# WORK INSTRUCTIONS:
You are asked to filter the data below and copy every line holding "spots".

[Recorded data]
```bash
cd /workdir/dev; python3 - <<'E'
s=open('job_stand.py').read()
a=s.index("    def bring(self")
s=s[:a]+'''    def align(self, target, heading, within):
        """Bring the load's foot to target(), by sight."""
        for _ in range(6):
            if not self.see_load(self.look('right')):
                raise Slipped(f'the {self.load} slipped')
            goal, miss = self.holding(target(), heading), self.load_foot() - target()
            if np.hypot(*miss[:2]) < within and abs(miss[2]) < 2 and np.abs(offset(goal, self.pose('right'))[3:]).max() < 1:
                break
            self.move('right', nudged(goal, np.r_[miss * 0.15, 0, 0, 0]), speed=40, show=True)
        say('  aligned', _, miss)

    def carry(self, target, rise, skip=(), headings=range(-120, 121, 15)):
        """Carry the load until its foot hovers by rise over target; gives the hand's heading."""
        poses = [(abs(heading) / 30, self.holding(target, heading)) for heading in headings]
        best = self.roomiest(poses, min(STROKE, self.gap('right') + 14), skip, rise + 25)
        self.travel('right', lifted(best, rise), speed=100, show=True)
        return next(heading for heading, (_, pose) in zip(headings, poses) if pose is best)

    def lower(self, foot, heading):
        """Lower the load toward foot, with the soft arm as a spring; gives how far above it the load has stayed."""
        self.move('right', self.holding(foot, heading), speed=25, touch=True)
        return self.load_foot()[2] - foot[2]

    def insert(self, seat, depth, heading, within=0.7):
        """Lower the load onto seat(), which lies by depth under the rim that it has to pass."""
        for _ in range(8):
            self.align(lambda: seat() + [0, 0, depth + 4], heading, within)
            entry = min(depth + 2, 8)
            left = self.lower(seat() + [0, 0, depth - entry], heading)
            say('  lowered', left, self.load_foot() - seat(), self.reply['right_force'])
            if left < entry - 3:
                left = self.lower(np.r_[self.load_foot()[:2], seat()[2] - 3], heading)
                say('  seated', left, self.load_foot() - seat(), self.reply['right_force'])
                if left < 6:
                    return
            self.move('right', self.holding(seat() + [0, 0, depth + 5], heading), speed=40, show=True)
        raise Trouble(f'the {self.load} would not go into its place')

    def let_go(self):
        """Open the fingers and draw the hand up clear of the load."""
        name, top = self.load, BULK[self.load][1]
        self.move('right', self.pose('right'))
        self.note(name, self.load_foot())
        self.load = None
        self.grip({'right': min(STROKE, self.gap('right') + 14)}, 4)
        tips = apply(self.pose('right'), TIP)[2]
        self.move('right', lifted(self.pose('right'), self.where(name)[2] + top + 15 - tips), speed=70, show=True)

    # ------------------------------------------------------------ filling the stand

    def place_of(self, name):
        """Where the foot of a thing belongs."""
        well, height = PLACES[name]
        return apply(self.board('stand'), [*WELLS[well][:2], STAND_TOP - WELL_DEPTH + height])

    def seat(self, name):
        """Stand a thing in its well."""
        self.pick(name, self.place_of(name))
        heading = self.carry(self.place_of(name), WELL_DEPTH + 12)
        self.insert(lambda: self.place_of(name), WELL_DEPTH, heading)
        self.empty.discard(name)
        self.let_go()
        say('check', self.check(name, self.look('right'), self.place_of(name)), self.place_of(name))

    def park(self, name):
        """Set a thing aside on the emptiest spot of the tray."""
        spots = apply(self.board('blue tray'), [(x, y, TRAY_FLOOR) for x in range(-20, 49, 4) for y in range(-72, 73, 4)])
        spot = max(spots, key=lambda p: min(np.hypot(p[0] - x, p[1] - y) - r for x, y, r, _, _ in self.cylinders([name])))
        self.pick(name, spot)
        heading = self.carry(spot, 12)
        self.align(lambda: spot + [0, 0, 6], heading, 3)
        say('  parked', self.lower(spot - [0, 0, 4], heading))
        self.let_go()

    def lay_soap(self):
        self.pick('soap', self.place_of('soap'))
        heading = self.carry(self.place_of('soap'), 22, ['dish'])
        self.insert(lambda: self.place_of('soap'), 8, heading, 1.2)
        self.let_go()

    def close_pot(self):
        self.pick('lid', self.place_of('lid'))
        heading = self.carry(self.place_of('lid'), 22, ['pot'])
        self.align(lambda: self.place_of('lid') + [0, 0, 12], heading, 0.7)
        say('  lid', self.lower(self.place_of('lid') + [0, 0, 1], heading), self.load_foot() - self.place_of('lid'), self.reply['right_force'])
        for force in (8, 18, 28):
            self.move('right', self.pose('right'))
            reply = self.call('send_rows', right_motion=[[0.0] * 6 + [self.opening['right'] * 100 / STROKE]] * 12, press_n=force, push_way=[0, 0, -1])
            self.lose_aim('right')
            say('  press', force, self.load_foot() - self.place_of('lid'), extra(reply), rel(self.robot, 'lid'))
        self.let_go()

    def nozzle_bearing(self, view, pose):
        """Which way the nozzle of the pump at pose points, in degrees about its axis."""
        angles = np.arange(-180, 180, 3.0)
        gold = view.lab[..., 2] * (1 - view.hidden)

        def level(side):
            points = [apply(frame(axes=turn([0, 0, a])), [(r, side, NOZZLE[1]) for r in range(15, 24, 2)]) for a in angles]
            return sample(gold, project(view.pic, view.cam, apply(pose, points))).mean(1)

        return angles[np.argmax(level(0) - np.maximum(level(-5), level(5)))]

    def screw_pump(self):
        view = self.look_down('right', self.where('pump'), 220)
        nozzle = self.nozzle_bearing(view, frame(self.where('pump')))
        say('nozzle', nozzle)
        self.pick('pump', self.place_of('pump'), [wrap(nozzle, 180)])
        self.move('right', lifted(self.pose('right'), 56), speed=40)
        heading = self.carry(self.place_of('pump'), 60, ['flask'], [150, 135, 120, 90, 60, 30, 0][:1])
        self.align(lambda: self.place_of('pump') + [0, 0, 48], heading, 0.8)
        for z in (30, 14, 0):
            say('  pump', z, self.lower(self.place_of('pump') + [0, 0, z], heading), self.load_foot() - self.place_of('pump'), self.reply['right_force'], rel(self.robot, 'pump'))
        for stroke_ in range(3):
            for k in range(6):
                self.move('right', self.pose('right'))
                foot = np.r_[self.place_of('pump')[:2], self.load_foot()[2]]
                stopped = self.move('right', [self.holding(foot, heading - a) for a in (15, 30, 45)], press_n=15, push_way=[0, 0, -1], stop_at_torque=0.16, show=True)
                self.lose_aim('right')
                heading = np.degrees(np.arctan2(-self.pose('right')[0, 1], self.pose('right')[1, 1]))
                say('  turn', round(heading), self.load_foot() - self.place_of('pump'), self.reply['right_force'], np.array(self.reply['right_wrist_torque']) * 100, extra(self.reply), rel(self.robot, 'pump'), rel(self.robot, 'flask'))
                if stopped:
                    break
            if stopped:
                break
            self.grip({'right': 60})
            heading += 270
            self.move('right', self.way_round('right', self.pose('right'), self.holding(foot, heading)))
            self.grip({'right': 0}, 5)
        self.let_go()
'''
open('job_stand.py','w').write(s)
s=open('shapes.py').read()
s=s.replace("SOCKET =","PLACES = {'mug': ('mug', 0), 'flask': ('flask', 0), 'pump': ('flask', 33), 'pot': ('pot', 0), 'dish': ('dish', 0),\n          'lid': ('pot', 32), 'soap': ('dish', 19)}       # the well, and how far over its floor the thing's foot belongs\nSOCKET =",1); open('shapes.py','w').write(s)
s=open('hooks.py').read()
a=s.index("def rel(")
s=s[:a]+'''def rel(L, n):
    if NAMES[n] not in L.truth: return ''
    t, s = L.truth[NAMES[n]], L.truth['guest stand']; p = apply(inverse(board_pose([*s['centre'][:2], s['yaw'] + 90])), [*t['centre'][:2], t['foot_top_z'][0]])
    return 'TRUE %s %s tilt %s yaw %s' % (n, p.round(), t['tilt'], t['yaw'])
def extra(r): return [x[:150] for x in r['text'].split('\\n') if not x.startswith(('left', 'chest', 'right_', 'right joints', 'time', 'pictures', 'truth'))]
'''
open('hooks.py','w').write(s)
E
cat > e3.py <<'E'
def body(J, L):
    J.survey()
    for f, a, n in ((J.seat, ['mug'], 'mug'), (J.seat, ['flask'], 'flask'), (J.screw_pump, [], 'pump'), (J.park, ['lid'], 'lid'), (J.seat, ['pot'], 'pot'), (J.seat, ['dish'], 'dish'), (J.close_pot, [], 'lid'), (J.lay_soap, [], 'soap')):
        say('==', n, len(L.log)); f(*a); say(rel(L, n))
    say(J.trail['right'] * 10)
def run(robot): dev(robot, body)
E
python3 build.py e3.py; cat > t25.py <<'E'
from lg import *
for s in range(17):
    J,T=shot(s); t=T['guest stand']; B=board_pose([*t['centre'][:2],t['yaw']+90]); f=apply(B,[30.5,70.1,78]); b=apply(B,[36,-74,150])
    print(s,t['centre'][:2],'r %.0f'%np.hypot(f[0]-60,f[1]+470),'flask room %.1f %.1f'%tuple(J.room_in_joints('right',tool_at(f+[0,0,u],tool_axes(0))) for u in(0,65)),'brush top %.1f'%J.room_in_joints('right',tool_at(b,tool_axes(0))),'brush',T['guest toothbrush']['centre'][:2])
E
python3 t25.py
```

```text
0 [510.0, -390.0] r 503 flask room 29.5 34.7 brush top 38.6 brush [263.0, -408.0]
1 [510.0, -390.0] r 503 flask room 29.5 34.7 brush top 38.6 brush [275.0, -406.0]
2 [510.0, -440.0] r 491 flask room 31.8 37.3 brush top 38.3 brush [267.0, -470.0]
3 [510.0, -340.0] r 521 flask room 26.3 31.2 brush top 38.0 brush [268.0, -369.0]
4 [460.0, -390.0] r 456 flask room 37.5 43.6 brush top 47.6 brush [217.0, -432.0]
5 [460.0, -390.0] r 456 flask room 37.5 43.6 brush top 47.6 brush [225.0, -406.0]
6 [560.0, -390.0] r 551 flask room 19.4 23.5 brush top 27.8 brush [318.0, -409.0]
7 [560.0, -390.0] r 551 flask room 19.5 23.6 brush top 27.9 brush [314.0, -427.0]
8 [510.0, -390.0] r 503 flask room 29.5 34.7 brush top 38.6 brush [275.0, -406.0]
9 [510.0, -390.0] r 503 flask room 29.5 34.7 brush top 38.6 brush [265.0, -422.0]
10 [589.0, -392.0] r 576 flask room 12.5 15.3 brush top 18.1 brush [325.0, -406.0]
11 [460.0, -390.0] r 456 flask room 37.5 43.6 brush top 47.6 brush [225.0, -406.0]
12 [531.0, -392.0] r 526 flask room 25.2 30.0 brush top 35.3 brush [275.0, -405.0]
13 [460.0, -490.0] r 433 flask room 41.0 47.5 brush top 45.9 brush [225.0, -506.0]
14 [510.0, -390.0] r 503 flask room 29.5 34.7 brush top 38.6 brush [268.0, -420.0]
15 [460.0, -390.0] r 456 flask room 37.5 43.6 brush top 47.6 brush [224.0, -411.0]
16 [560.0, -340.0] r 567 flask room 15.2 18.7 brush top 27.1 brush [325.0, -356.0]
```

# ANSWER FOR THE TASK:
        spots = apply(self.board('blue tray'), [(x, y, TRAY_FLOOR) for x in range(-20, 49, 4) for y in range(-72, 73, 4)])
        spot = max(spots, key=lambda p: min(np.hypot(p[0] - x, p[1] - y) - r for x, y, r, _, _ in self.cylinders([name])))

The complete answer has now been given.